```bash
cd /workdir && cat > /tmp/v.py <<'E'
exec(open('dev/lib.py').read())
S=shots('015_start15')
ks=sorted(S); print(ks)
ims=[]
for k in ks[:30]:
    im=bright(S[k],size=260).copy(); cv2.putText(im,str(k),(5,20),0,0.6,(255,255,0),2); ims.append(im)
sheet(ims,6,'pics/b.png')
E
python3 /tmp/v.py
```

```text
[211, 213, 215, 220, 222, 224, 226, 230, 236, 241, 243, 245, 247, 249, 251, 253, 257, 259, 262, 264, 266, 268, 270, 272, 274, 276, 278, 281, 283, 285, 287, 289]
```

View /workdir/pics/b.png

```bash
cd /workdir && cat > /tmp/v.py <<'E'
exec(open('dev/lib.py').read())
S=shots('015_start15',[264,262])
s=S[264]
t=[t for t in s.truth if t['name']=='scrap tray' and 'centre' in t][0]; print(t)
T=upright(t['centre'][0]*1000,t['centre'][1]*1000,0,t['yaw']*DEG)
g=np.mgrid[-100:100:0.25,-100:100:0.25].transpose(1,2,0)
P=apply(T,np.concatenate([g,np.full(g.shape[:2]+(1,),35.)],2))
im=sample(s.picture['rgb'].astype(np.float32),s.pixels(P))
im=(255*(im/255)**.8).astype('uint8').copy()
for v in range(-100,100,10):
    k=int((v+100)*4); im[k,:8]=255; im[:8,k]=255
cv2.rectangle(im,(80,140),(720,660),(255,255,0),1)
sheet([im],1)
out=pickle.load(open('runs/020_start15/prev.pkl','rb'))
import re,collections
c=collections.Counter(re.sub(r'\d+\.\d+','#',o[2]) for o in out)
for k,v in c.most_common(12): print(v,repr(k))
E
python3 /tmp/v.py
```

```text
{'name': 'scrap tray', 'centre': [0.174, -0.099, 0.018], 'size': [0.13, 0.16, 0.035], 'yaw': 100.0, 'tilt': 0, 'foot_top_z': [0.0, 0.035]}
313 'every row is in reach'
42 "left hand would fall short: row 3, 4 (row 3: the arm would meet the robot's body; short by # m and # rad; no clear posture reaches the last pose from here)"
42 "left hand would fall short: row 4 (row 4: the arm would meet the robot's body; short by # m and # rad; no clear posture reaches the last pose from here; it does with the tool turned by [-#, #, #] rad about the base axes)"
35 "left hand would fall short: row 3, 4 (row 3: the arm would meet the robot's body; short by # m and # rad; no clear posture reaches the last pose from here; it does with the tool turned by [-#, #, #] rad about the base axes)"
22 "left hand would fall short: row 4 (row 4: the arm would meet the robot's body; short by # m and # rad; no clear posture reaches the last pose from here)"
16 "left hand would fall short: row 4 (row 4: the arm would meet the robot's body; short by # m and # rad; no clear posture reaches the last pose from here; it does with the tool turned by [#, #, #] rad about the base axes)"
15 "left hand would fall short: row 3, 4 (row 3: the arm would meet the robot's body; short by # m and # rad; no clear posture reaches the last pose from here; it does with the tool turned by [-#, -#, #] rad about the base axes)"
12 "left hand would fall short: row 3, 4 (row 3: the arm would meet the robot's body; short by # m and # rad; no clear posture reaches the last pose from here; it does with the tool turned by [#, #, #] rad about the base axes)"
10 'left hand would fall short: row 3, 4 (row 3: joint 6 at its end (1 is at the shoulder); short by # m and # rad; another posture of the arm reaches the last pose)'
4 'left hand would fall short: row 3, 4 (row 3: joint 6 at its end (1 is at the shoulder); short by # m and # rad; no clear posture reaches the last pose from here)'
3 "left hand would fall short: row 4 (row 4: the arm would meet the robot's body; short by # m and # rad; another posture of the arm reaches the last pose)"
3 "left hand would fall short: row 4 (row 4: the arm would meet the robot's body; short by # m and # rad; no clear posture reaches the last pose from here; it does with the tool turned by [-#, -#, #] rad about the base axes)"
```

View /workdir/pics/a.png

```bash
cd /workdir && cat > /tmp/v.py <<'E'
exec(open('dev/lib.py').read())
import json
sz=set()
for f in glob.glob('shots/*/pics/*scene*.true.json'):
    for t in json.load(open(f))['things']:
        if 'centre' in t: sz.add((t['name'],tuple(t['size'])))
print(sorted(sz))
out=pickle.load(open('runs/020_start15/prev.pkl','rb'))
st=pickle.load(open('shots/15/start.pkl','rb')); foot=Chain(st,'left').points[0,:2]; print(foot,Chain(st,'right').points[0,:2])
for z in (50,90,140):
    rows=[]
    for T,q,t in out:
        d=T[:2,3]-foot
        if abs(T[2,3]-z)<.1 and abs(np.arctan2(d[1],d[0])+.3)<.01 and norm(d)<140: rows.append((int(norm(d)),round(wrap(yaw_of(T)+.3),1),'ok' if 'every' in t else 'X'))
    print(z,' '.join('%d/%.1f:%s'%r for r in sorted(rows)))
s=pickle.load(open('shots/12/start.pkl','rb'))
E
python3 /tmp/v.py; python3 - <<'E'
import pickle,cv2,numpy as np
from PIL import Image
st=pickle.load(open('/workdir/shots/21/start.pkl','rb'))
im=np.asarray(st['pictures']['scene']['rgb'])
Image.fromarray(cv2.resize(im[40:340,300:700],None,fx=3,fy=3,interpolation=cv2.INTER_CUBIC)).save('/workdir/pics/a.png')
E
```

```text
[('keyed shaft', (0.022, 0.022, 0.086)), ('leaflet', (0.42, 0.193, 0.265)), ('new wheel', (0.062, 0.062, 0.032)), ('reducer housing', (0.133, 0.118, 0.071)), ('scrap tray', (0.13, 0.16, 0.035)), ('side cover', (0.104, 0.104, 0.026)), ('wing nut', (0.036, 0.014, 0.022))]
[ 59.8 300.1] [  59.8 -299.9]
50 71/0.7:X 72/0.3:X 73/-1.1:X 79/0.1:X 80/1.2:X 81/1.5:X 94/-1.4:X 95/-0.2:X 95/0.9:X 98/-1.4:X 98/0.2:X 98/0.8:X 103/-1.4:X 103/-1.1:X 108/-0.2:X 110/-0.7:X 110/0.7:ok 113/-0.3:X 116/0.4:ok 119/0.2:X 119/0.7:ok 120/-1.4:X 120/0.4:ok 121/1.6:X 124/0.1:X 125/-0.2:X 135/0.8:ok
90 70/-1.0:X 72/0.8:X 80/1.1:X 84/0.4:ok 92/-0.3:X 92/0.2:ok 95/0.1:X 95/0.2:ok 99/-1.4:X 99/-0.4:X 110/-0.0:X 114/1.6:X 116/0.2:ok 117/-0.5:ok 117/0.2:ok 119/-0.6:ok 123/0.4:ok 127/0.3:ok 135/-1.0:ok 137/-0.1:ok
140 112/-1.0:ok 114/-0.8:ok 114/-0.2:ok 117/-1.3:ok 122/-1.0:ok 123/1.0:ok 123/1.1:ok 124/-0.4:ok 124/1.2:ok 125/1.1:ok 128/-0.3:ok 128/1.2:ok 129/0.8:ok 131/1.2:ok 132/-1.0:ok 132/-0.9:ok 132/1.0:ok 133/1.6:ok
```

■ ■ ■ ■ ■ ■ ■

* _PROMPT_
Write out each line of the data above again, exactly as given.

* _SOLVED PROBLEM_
```bash
cd /workdir && cat > /tmp/v.py <<'E'
exec(open('dev/lib.py').read())
S=shots('015_start15')
ks=sorted(S); print(ks)
ims=[]
for k in ks[:30]:
    im=bright(S[k],size=260).copy(); cv2.putText(im,str(k),(5,20),0,0.6,(255,255,0),2); ims.append(im)
sheet(ims,6,'pics/b.png')
E
python3 /tmp/v.py
```

```text
[211, 213, 215, 220, 222, 224, 226, 230, 236, 241, 243, 245, 247, 249, 251, 253, 257, 259, 262, 264, 266, 268, 270, 272, 274, 276, 278, 281, 283, 285, 287, 289]
```

View /workdir/pics/b.png

```bash
cd /workdir && cat > /tmp/v.py <<'E'
exec(open('dev/lib.py').read())
S=shots('015_start15',[264,262])
s=S[264]
t=[t for t in s.truth if t['name']=='scrap tray' and 'centre' in t][0]; print(t)
T=upright(t['centre'][0]*1000,t['centre'][1]*1000,0,t['yaw']*DEG)
g=np.mgrid[-100:100:0.25,-100:100:0.25].transpose(1,2,0)
P=apply(T,np.concatenate([g,np.full(g.shape[:2]+(1,),35.)],2))
im=sample(s.picture['rgb'].astype(np.float32),s.pixels(P))
im=(255*(im/255)**.8).astype('uint8').copy()
for v in range(-100,100,10):
    k=int((v+100)*4); im[k,:8]=255; im[:8,k]=255
cv2.rectangle(im,(80,140),(720,660),(255,255,0),1)
sheet([im],1)
out=pickle.load(open('runs/020_start15/prev.pkl','rb'))
import re,collections
c=collections.Counter(re.sub(r'\d+\.\d+','#',o[2]) for o in out)
for k,v in c.most_common(12): print(v,repr(k))
E
python3 /tmp/v.py
```

```text
{'name': 'scrap tray', 'centre': [0.174, -0.099, 0.018], 'size': [0.13, 0.16, 0.035], 'yaw': 100.0, 'tilt': 0, 'foot_top_z': [0.0, 0.035]}
313 'every row is in reach'
42 "left hand would fall short: row 3, 4 (row 3: the arm would meet the robot's body; short by # m and # rad; no clear posture reaches the last pose from here)"
42 "left hand would fall short: row 4 (row 4: the arm would meet the robot's body; short by # m and # rad; no clear posture reaches the last pose from here; it does with the tool turned by [-#, #, #] rad about the base axes)"
35 "left hand would fall short: row 3, 4 (row 3: the arm would meet the robot's body; short by # m and # rad; no clear posture reaches the last pose from here; it does with the tool turned by [-#, #, #] rad about the base axes)"
22 "left hand would fall short: row 4 (row 4: the arm would meet the robot's body; short by # m and # rad; no clear posture reaches the last pose from here)"
16 "left hand would fall short: row 4 (row 4: the arm would meet the robot's body; short by # m and # rad; no clear posture reaches the last pose from here; it does with the tool turned by [#, #, #] rad about the base axes)"
15 "left hand would fall short: row 3, 4 (row 3: the arm would meet the robot's body; short by # m and # rad; no clear posture reaches the last pose from here; it does with the tool turned by [-#, -#, #] rad about the base axes)"
12 "left hand would fall short: row 3, 4 (row 3: the arm would meet the robot's body; short by # m and # rad; no clear posture reaches the last pose from here; it does with the tool turned by [#, #, #] rad about the base axes)"
10 'left hand would fall short: row 3, 4 (row 3: joint 6 at its end (1 is at the shoulder); short by # m and # rad; another posture of the arm reaches the last pose)'
4 'left hand would fall short: row 3, 4 (row 3: joint 6 at its end (1 is at the shoulder); short by # m and # rad; no clear posture reaches the last pose from here)'
3 "left hand would fall short: row 4 (row 4: the arm would meet the robot's body; short by # m and # rad; another posture of the arm reaches the last pose)"
3 "left hand would fall short: row 4 (row 4: the arm would meet the robot's body; short by # m and # rad; no clear posture reaches the last pose from here; it does with the tool turned by [-#, -#, #] rad about the base axes)"
```

View /workdir/pics/a.png

```bash
cd /workdir && cat > /tmp/v.py <<'E'
exec(open('dev/lib.py').read())
import json
sz=set()
for f in glob.glob('shots/*/pics/*scene*.true.json'):
    for t in json.load(open(f))['things']:
        if 'centre' in t: sz.add((t['name'],tuple(t['size'])))
print(sorted(sz))
out=pickle.load(open('runs/020_start15/prev.pkl','rb'))
st=pickle.load(open('shots/15/start.pkl','rb')); foot=Chain(st,'left').points[0,:2]; print(foot,Chain(st,'right').points[0,:2])
for z in (50,90,140):
    rows=[]
    for T,q,t in out:
        d=T[:2,3]-foot
        if abs(T[2,3]-z)<.1 and abs(np.arctan2(d[1],d[0])+.3)<.01 and norm(d)<140: rows.append((int(norm(d)),round(wrap(yaw_of(T)+.3),1),'ok' if 'every' in t else 'X'))
    print(z,' '.join('%d/%.1f:%s'%r for r in sorted(rows)))
s=pickle.load(open('shots/12/start.pkl','rb'))
E
python3 /tmp/v.py; python3 - <<'E'
import pickle,cv2,numpy as np
from PIL import Image
st=pickle.load(open('/workdir/shots/21/start.pkl','rb'))
im=np.asarray(st['pictures']['scene']['rgb'])
Image.fromarray(cv2.resize(im[40:340,300:700],None,fx=3,fy=3,interpolation=cv2.INTER_CUBIC)).save('/workdir/pics/a.png')
E
```

```text
[('keyed shaft', (0.022, 0.022, 0.086)), ('leaflet', (0.42, 0.193, 0.265)), ('new wheel', (0.062, 0.062, 0.032)), ('reducer housing', (0.133, 0.118, 0.071)), ('scrap tray', (0.13, 0.16, 0.035)), ('side cover', (0.104, 0.104, 0.026)), ('wing nut', (0.036, 0.014, 0.022))]
[ 59.8 300.1] [  59.8 -299.9]
50 71/0.7:X 72/0.3:X 73/-1.1:X 79/0.1:X 80/1.2:X 81/1.5:X 94/-1.4:X 95/-0.2:X 95/0.9:X 98/-1.4:X 98/0.2:X 98/0.8:X 103/-1.4:X 103/-1.1:X 108/-0.2:X 110/-0.7:X 110/0.7:ok 113/-0.3:X 116/0.4:ok 119/0.2:X 119/0.7:ok 120/-1.4:X 120/0.4:ok 121/1.6:X 124/0.1:X 125/-0.2:X 135/0.8:ok
90 70/-1.0:X 72/0.8:X 80/1.1:X 84/0.4:ok 92/-0.3:X 92/0.2:ok 95/0.1:X 95/0.2:ok 99/-1.4:X 99/-0.4:X 110/-0.0:X 114/1.6:X 116/0.2:ok 117/-0.5:ok 117/0.2:ok 119/-0.6:ok 123/0.4:ok 127/0.3:ok 135/-1.0:ok 137/-0.1:ok
140 112/-1.0:ok 114/-0.8:ok 114/-0.2:ok 117/-1.3:ok 122/-1.0:ok 123/1.0:ok 123/1.1:ok 124/-0.4:ok 124/1.2:ok 125/1.1:ok 128/-0.3:ok 128/1.2:ok 129/0.8:ok 131/1.2:ok 132/-1.0:ok 132/-0.9:ok 132/1.0:ok 133/1.6:ok
```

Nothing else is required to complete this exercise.